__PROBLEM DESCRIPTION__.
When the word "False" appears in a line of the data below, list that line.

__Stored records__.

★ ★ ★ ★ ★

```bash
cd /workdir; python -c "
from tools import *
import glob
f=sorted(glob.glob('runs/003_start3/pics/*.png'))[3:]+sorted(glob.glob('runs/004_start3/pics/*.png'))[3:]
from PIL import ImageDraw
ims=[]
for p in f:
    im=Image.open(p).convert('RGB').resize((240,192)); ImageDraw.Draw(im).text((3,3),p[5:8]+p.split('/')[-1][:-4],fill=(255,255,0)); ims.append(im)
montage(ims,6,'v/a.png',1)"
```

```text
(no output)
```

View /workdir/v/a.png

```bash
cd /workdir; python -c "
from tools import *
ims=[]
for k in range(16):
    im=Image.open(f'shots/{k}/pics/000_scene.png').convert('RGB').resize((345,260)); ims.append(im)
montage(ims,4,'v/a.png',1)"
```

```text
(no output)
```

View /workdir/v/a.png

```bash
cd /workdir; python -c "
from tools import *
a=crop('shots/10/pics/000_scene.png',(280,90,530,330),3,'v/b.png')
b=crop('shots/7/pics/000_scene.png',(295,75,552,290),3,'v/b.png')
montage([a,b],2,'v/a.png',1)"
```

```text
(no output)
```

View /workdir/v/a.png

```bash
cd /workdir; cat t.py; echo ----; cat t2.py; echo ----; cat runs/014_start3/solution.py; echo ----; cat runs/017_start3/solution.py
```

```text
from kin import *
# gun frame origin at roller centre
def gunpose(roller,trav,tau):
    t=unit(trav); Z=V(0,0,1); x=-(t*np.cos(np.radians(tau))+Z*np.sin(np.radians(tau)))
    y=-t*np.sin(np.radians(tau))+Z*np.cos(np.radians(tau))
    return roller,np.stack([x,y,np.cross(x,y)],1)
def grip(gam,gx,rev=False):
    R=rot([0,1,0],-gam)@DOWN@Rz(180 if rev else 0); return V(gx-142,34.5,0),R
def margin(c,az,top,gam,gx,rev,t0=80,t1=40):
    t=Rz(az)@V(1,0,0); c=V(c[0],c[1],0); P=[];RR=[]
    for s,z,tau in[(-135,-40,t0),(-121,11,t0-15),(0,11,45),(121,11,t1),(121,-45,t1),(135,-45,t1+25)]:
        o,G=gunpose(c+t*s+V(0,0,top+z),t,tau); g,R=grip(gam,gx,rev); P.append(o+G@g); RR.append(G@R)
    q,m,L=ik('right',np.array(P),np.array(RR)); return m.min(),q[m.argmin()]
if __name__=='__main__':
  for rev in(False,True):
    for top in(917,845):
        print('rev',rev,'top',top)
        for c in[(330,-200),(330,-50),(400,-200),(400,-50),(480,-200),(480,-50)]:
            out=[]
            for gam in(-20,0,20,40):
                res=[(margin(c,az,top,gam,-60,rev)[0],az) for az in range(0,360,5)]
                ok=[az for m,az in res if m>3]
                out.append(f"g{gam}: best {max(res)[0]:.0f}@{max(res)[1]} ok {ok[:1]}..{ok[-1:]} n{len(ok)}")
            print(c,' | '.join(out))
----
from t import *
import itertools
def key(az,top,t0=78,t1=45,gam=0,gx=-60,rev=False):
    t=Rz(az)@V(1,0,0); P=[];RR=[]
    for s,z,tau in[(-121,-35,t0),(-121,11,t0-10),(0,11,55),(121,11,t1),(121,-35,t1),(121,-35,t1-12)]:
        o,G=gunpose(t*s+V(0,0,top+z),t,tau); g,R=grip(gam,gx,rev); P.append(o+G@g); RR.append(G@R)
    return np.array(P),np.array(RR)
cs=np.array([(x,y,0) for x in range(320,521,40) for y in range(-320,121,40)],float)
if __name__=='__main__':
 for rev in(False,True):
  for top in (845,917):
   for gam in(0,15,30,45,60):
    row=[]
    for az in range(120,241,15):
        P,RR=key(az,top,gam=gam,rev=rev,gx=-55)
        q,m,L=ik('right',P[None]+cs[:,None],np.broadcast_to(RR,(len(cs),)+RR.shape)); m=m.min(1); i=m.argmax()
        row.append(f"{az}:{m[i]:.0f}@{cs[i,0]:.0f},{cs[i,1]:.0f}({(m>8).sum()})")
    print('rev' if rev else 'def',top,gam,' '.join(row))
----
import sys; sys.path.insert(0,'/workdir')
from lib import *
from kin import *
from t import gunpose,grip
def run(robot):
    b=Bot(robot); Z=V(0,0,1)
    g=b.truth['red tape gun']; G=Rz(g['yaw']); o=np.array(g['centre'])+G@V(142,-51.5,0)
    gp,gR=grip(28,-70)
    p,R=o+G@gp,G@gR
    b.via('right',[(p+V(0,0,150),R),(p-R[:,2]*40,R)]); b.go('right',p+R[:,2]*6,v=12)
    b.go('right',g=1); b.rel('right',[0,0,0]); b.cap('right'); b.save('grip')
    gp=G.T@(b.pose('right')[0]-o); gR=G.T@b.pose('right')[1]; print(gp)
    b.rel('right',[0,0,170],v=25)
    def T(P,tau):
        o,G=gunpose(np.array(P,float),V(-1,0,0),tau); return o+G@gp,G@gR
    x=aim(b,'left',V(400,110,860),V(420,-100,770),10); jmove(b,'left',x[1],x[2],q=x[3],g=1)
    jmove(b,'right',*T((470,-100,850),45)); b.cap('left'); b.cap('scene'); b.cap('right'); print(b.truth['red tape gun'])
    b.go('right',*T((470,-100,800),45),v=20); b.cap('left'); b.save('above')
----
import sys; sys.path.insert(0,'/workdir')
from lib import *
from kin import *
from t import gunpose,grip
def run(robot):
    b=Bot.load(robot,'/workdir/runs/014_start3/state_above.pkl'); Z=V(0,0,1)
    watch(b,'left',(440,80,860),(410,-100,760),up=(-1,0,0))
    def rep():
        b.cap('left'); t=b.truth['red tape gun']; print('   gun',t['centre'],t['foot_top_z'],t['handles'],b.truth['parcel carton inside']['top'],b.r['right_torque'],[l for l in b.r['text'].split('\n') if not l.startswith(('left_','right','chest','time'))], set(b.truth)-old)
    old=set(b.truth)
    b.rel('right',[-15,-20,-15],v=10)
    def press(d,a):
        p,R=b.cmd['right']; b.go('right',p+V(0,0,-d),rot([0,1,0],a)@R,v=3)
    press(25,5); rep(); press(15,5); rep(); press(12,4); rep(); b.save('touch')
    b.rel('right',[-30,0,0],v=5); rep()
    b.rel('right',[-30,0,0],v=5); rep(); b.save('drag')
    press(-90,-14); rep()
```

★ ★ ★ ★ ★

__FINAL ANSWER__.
def grip(gam,gx,rev=False):
  for rev in(False,True):
def key(az,top,t0=78,t1=45,gam=0,gx=-60,rev=False):
 for rev in(False,True):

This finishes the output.